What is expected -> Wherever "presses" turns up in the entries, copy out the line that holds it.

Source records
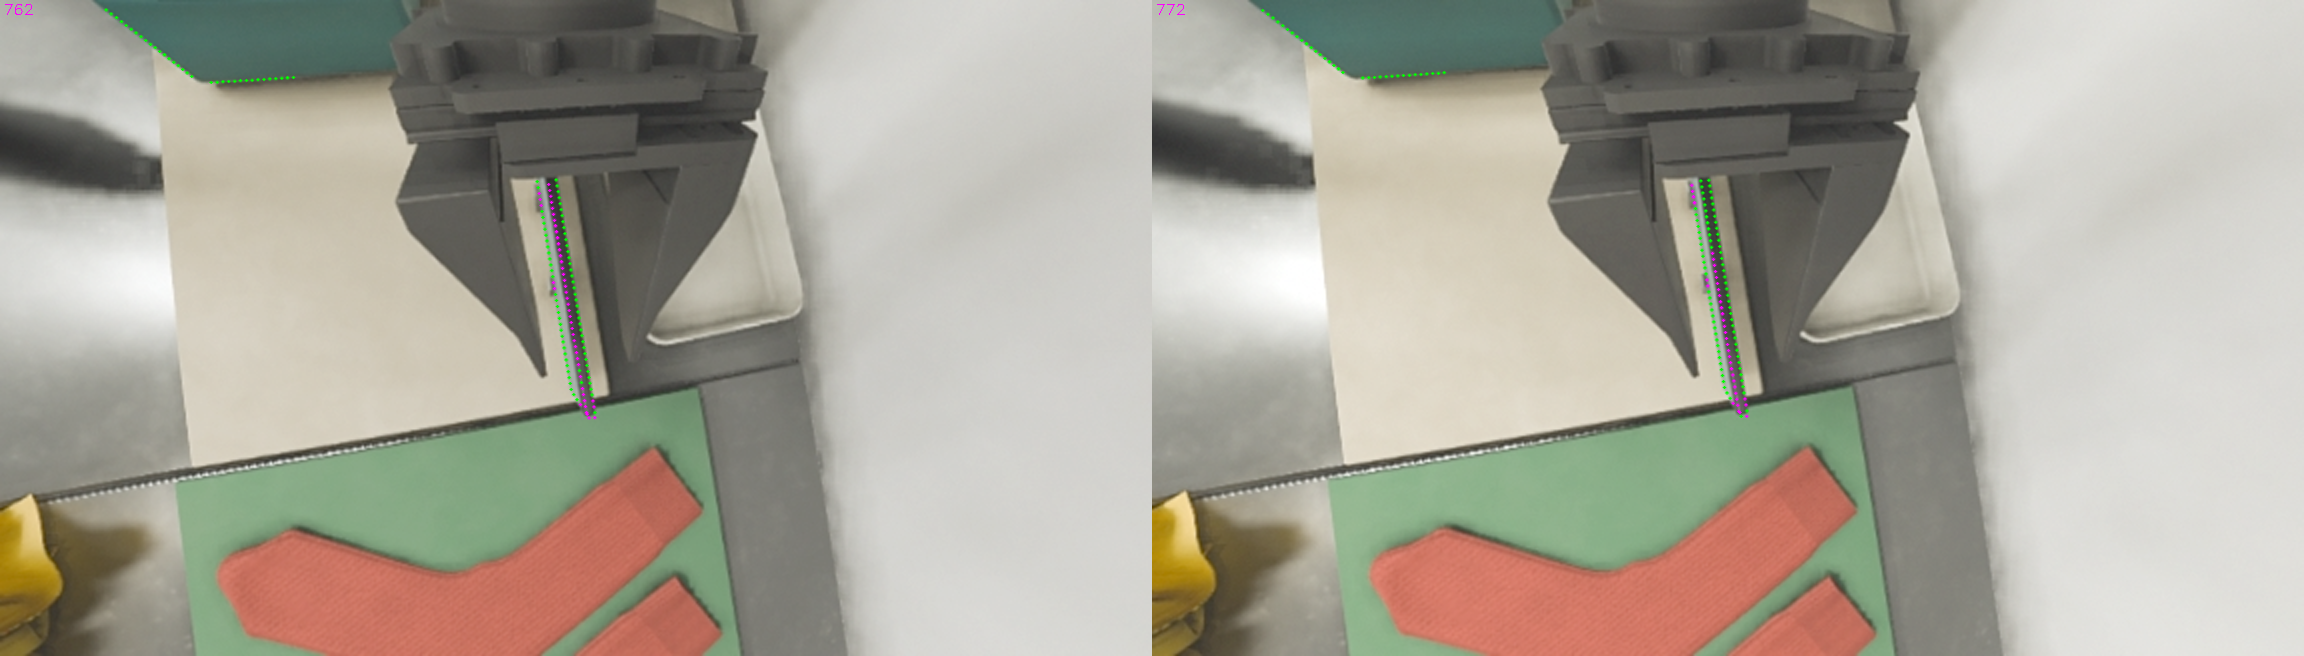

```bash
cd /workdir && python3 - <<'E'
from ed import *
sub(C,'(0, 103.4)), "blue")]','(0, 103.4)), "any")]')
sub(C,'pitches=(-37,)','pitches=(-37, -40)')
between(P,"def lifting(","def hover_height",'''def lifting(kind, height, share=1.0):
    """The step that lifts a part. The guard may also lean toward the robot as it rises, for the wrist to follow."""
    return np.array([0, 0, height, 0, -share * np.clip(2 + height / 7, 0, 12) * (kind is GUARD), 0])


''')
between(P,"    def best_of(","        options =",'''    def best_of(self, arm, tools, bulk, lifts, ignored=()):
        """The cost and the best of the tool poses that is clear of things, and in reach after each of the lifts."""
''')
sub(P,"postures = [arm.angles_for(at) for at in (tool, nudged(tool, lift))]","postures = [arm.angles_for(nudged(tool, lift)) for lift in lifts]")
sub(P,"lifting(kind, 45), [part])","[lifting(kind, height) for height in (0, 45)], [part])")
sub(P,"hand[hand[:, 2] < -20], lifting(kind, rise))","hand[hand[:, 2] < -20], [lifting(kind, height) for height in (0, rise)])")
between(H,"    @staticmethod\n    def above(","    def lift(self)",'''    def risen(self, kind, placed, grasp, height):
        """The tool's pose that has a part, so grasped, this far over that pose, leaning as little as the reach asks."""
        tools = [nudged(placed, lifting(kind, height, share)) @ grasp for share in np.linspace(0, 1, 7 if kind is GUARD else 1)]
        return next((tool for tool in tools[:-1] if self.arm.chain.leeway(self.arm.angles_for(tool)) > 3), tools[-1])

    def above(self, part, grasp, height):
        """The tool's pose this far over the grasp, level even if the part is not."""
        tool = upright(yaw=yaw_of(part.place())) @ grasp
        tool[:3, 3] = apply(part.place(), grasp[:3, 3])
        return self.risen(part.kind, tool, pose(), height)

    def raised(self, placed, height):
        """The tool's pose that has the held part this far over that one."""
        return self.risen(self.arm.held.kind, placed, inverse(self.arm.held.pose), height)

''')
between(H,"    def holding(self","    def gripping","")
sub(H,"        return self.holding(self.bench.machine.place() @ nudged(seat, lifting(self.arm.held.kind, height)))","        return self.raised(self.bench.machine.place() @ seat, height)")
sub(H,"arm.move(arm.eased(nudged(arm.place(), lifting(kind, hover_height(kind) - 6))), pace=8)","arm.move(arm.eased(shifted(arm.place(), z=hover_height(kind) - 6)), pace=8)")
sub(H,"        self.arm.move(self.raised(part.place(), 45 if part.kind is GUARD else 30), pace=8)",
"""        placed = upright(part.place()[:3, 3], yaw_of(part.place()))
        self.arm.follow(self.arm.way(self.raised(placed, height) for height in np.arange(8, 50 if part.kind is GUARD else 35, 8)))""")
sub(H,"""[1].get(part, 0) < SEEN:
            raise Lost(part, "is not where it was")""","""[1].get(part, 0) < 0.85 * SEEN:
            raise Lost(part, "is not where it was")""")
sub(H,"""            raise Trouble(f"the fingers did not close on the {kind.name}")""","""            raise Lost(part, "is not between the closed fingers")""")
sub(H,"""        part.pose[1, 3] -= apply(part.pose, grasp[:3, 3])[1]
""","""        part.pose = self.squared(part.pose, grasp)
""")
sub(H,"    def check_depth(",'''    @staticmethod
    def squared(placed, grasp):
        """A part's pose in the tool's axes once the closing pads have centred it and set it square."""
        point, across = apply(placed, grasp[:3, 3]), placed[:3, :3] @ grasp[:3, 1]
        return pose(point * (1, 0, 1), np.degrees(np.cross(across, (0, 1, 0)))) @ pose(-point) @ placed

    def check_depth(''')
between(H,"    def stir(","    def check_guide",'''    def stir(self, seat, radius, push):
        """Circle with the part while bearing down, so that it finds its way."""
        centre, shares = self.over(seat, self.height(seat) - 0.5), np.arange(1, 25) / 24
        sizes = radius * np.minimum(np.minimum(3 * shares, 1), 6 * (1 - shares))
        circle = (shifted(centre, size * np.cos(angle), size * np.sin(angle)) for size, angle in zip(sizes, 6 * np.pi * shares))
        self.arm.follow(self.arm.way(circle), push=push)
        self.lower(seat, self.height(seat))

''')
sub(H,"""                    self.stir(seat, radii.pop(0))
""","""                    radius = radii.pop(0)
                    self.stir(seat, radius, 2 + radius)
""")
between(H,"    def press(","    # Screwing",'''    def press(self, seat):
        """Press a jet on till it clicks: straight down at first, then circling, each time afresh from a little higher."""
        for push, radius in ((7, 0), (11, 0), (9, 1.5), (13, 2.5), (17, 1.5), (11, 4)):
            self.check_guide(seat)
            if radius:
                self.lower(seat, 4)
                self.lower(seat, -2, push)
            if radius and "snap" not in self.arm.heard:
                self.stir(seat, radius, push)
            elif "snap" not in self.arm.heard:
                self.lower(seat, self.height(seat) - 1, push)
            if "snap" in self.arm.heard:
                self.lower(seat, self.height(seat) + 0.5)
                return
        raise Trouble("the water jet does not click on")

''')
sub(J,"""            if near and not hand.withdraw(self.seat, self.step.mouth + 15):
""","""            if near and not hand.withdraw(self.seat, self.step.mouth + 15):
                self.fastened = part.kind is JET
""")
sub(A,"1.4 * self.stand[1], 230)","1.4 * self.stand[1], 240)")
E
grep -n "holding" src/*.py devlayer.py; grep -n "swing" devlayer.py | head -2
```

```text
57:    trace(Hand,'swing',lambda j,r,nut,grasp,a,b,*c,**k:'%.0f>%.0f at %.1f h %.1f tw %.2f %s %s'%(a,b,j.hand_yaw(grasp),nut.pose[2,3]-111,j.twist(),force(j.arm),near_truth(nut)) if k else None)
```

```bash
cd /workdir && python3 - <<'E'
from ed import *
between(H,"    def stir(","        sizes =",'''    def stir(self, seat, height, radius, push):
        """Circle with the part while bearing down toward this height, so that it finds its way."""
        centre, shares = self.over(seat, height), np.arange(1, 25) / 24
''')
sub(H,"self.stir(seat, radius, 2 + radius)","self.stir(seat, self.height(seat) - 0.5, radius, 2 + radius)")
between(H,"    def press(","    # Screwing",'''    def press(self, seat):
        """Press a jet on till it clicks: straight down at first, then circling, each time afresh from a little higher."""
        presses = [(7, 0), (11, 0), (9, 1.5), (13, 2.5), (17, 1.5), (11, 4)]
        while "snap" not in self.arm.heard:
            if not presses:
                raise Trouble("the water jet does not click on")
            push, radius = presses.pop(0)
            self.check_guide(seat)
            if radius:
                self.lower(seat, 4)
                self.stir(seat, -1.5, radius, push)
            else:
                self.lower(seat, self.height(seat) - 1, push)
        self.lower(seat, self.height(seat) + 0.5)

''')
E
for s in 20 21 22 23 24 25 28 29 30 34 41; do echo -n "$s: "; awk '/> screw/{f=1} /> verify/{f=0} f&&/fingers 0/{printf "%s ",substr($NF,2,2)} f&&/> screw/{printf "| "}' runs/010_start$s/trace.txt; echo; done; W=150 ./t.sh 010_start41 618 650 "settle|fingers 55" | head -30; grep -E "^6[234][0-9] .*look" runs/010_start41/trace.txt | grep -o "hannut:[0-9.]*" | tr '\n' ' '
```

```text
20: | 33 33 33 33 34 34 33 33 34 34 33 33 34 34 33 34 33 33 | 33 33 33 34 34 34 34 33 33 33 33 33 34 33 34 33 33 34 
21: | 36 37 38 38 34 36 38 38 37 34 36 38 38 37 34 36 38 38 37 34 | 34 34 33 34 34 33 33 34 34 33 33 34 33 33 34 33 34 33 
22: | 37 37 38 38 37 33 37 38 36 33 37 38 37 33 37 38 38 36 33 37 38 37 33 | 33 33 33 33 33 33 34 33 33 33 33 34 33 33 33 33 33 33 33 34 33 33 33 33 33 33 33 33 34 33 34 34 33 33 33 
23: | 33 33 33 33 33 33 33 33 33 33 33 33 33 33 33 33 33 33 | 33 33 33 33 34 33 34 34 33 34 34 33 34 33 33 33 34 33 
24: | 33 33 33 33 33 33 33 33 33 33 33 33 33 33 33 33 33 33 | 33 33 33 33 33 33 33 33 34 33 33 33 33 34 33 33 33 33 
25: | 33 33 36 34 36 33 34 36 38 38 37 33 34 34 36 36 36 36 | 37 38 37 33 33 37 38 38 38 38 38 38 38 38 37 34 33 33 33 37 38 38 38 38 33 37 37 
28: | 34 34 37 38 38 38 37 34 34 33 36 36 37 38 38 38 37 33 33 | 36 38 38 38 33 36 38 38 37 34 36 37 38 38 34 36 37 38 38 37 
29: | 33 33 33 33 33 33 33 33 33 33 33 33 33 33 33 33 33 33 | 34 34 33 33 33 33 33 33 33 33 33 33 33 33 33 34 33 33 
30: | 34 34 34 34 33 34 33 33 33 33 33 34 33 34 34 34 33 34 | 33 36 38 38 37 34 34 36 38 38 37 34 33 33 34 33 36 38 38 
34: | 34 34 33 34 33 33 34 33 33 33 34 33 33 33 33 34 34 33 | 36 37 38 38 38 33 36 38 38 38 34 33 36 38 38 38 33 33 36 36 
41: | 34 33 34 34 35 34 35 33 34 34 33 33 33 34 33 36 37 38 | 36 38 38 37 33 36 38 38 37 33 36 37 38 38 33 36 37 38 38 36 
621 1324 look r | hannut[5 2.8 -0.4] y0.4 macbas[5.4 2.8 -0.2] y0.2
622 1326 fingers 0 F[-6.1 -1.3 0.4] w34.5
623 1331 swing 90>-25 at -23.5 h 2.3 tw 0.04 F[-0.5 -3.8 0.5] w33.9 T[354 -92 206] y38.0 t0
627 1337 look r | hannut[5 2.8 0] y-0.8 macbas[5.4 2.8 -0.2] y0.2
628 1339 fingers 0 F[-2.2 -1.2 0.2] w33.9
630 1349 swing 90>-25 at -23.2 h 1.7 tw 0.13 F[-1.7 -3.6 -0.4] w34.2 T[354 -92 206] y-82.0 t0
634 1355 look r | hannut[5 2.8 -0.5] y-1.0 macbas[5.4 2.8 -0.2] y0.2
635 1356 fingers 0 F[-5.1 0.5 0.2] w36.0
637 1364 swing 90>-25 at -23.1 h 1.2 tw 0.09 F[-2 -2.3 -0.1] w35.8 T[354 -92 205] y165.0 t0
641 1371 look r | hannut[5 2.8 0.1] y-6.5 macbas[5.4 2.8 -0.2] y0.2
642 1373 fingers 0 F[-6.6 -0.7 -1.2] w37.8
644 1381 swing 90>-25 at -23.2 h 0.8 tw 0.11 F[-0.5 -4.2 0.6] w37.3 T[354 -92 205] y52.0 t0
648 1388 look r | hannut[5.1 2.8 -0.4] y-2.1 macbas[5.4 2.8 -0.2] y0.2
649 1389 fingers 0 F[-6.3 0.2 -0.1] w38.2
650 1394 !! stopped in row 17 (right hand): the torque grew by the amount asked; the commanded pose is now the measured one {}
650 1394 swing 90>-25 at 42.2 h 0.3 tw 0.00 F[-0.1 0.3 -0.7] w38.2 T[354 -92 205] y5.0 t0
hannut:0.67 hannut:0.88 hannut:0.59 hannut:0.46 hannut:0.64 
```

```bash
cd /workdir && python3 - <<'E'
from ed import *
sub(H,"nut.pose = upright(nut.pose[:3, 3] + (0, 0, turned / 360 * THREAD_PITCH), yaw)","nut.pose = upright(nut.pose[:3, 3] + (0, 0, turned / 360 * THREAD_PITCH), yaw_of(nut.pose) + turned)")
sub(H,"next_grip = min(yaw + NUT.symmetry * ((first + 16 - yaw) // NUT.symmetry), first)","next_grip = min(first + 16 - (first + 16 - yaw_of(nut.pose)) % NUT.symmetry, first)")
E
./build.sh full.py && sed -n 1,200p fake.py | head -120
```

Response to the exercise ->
        presses = [(7, 0), (11, 0), (9, 1.5), (13, 2.5), (17, 1.5), (11, 4)]
            if not presses:
            push, radius = presses.pop(0)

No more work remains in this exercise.